Exploitation frauduleuse de données sur Facebook : Mark Zuckerberg brise le silence

Mickaël Bazoge |

Depuis quelques jours, Facebook vit sans doute son moment le plus difficile. Dégringolade en Bourse, appels au boycott… la crise est profonde. Même l'un des créateurs de WhatsApp, Brian Acton, conseille de supprimer Facebook… alors que la messagerie instantanée a été acquise par le réseau social contre un gros chèque de 19 milliards de dollars.

L'affaire remonte à 2013, lorsqu'un chercheur de l'université de Cambridge, Aleksander Kogan, développe un quiz de personnalité s'appuyant sur les outils de connexion de Facebook. Cette application est installée par 300 000 personnes qui acceptent de partager leurs données privées avec cette app. Par ricochets, les données de leurs proches sont également siphonnées par le quiz.

L'année suivante, Facebook modifie la manière dont les données sont partagées et il faut désormais à ce genre d'application obtenir l'autorisation des amis des utilisateurs pour récupérer leurs informations. En 2015, la société d'analyse de données Cambridge Analytica met la main sur le trésor de données de l'application de Kogan — on a évoqué 50 millions de comptes dont les informations sont entre les mains de cette entreprise1. Elle les a exploitées pour le compte de l'équipe de campagne de Donald Trump…

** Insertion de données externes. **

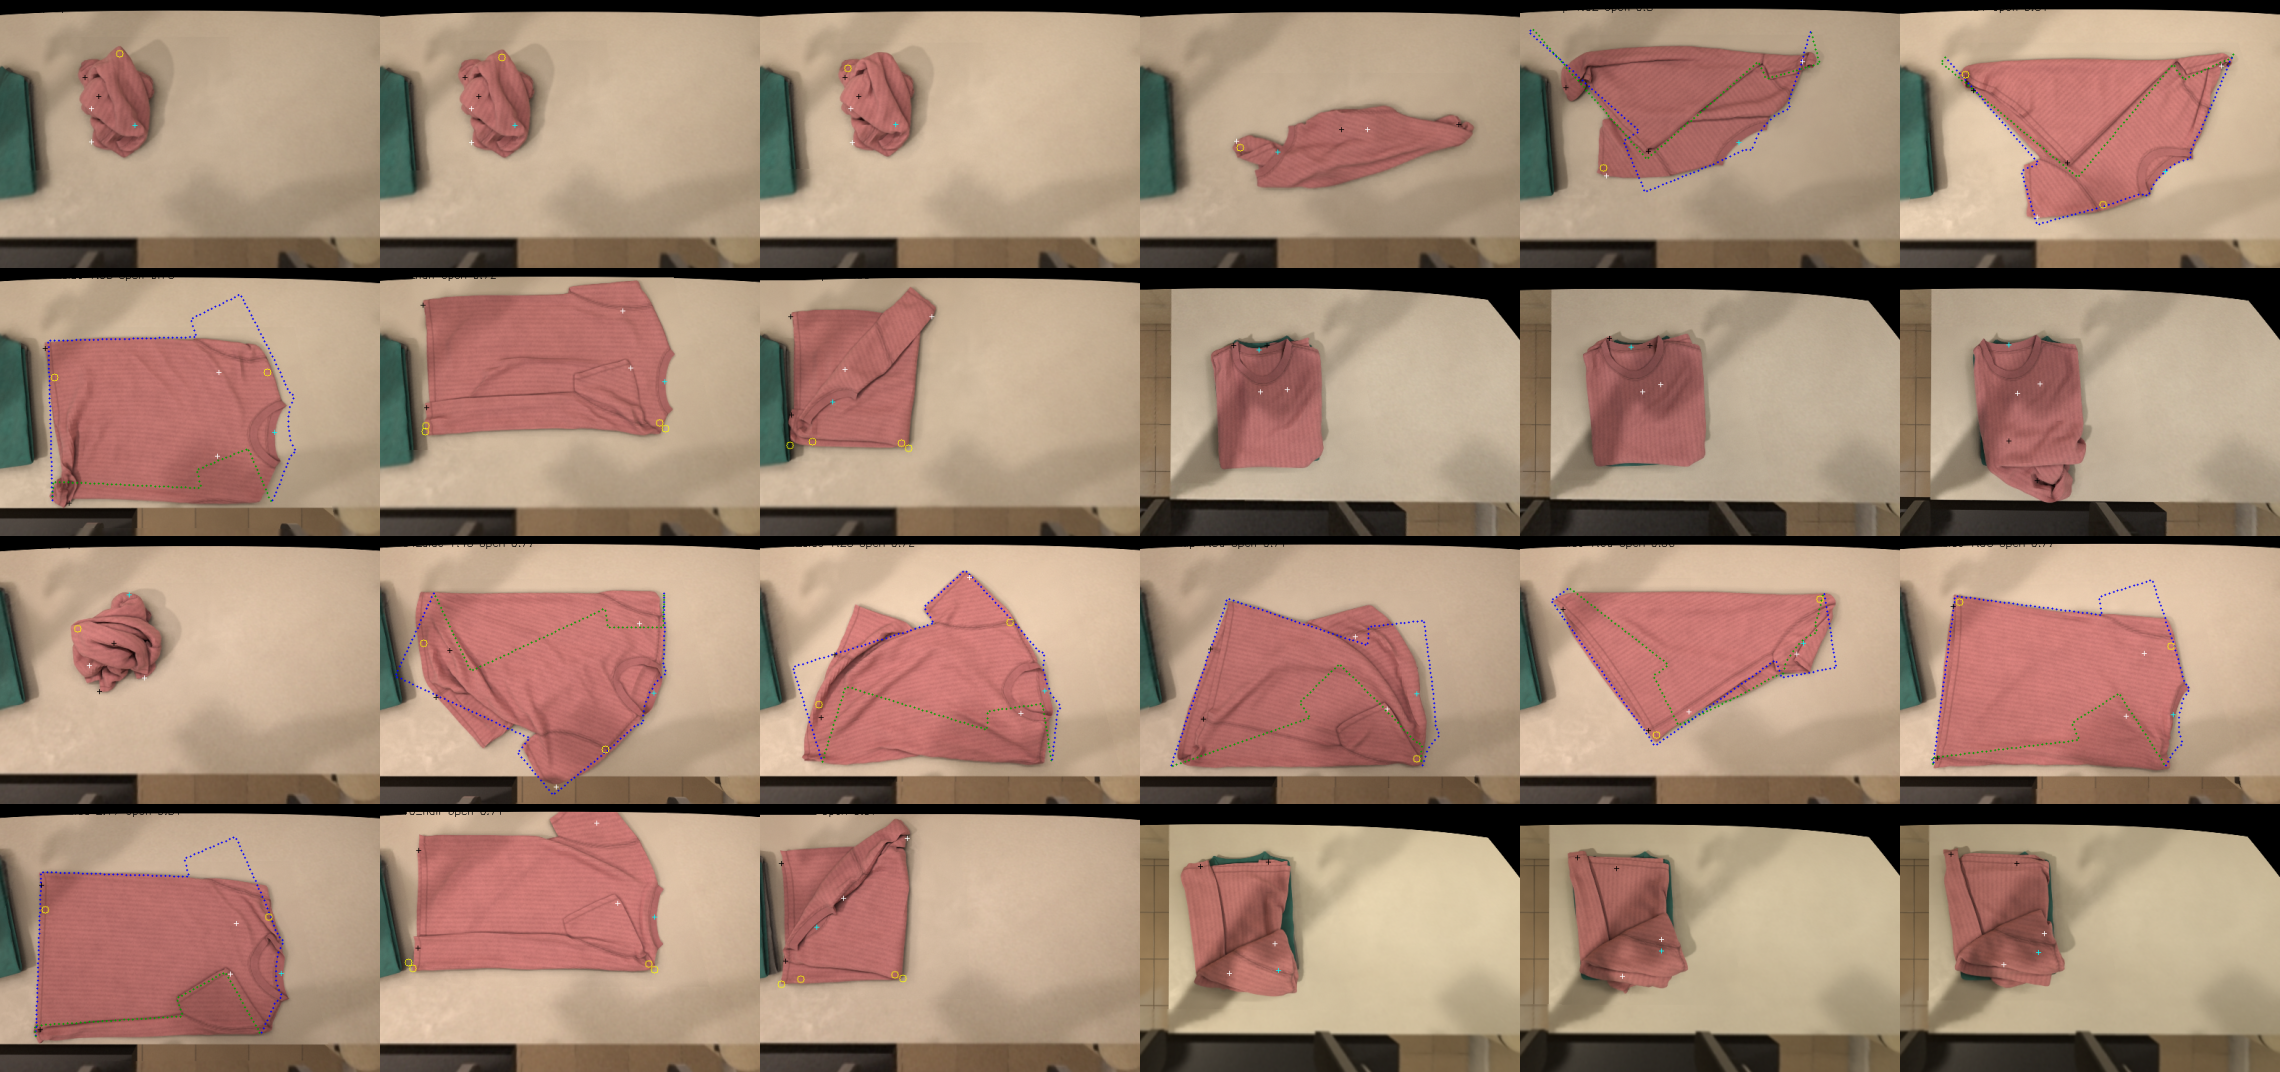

Des organisations de financement de la campagne Trump utilisent alors les données achetées à Cambridge Analytica pour cibler les indécis sur Facebook, avec des publicités dénigrant la candidate démocrate Hillary Clinton. BuzzFeed en publie quelques unes, qui ne s'embarrassent pas de la vérité.

Dans un contexte politique particulièrement tendu outre-Atlantique, la nouvelle a fait l'effet d'une bombe. D'autant plus que Facebook était déjà sur la sellette depuis les dernières élections, le réseau social n'ayant pas été très regardant sur la diffusion de messages de propagande électorale provenant d'officines russes spécialisées dans la déstabilisation politique.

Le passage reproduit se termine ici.